I guess it's been over a year since the reddit blackouts, we were due for more ludicrous drama and laughably inflated moderator egos. I wouldn't be surprised to see similar posts in other subreddits, at least until Reddit swoops in at someone's behest and threatens to take their toys away.

Duolingo only has themselves to blame though, I'm struggling to name another non-social media app who has cultivated a fanbase with such a weird parasocial relationship with it.

satvikpendem 16 hours ago

I'm not sure why a subreddit was acting as a company's customer support in the first place.

  • toomuchtodo 16 hours ago

    Reddit pitched companies that it was a place to meet the customer where they’re at. Fidelity customer support sits in /r/fidelityinvestments, for example, and this is mentioned both on their website and in the mobile apps.

    • satvikpendem 16 hours ago

      That's all well and good but this doesn't seem equivalent to this Duolingo subreddit where mods and other users were providing support, and I am not sure why they spent so much time acting as unpaid customer support, as they mentioned. It seems like mods self-flagellate on reddit and eventually burn out.

      • mingus88 12 hours ago

        I’ve answered questions on the internet for decades. I enjoy helping people, especially when it’s about a hobby we share.

        I would feel the same way if I came to realize that my helpful nature was being abused by a bad acting corporation, and I would refuse to give any more help until I felt it was more equitable.

        I’m not sure why Duolingo didn’t already have control over their subreddit. This is a bad look for them, and I just signed up for a family plan. Will I get support?

  • washadjeffmad 15 hours ago

    Companies like like Google love "Reddit Requests" and pushing support to social media because it lets them skirt fixing their non-existent yet legally mandated customer support, helps them catch and avoid PR threads (before problems go "viral"), they come off looking like benevolent angels for providing selective public attention to solve one person's issue while not having to address systemic problems, and, of course, free labor.

    After the Pixel launch, Google had this poor guy acting like a customer experience manager for the sub, escalating requests to Pixel team staff, acting as a direct liaison between Support and Engineering, and talking to angry Redditors all day, totally unpaid.

    When I point blank asked him whether and how this multi-trillion dollar company was compensating him for his very real labor, he had a "but they're my friends" moment before finally realizing they were taking advantage of him. They got a good year out of him, at least. I suggested he sue.

    A decade on, Reddit are scumbags for not addressing this at the business level, and any company using Reddit Requests is cheating customers out of an official, functional Customer Support experience.

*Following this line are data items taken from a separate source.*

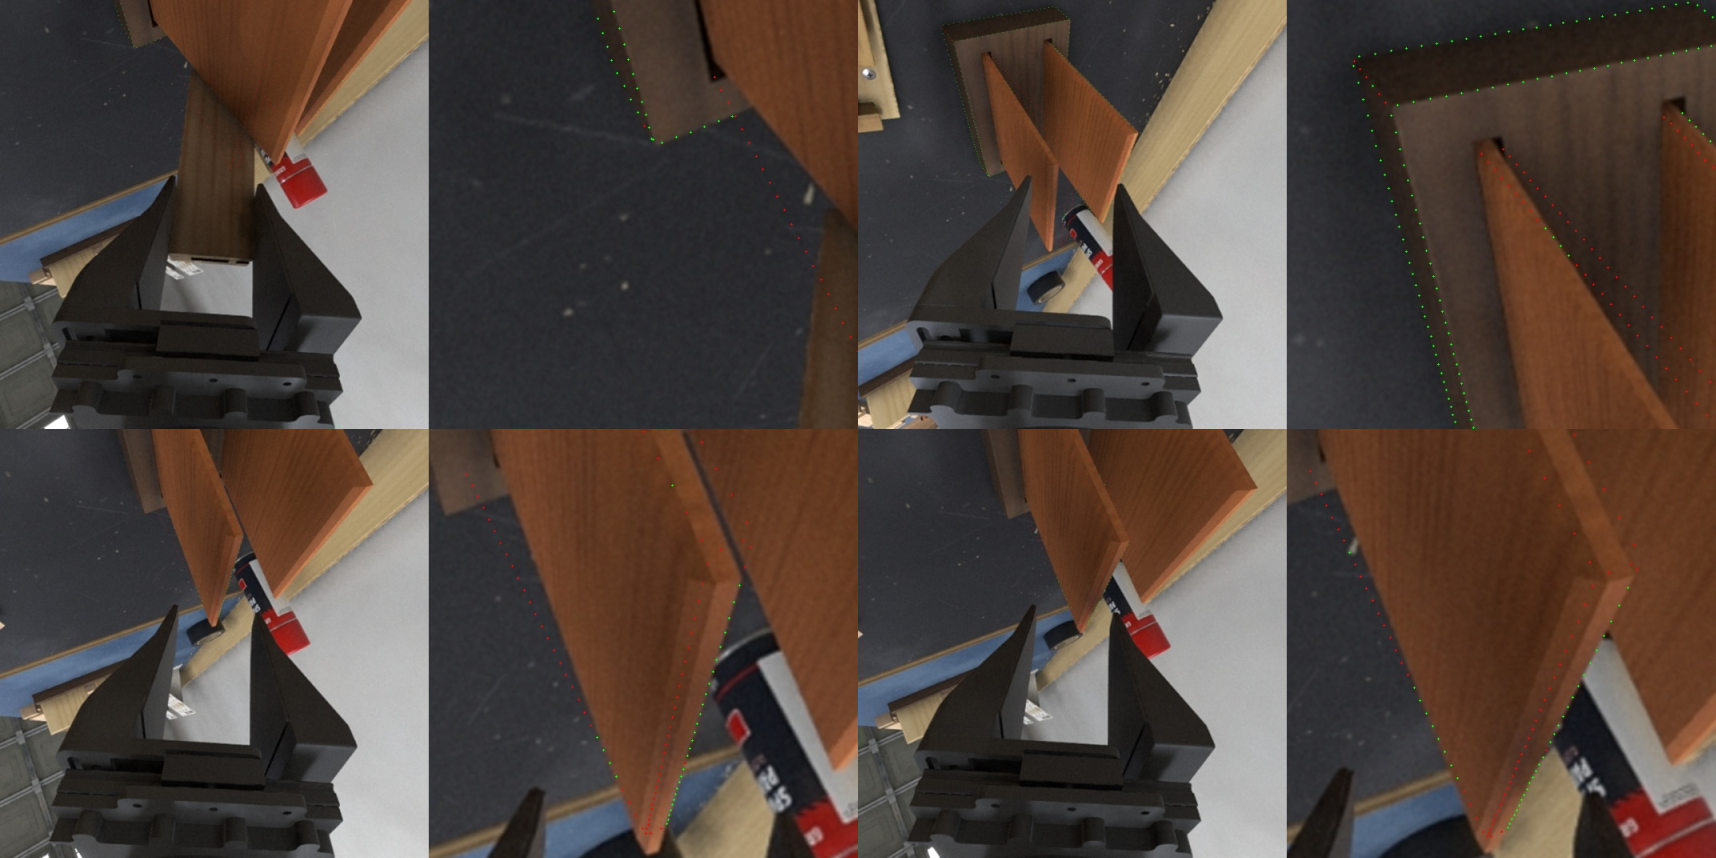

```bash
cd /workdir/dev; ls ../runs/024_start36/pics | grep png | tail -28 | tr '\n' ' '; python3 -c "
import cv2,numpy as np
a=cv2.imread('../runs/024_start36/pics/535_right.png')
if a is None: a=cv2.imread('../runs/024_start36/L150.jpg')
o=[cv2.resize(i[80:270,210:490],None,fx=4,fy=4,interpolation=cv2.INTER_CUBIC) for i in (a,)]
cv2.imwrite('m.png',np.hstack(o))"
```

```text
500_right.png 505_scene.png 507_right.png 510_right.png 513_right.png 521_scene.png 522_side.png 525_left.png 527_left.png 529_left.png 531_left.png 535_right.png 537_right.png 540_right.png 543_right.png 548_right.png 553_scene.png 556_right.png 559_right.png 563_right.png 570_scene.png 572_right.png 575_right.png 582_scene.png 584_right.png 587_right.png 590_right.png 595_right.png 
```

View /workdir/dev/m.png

    • gaadd33 15 hours ago

      What customer support is legally required? Just curious since I've had better experience with Google/etc related support than I have with things like most consumer electronics or appliance manufacturers.

      • washadjeffmad 14 hours ago

        Check your state's consumer rights laws. While there's a general requirement for Customer Support, there aren't universal tests or criteria for effectiveness. There are also different requirements for different industries.

bediger4000 16 hours ago

I do not understand why corporations don't at least read subreddits. HR departments could learn a lot from the "career" subreddits.

  • skeaker an hour ago

    Bottom line is that management just doesn't want to hear anything negative, ever. They're not going to read it and if their lackeys read it the lackeys know better than to tell them about it and risk their own livelihoods. Better for the shareholders if we just pretend everything is great all the time no matter what.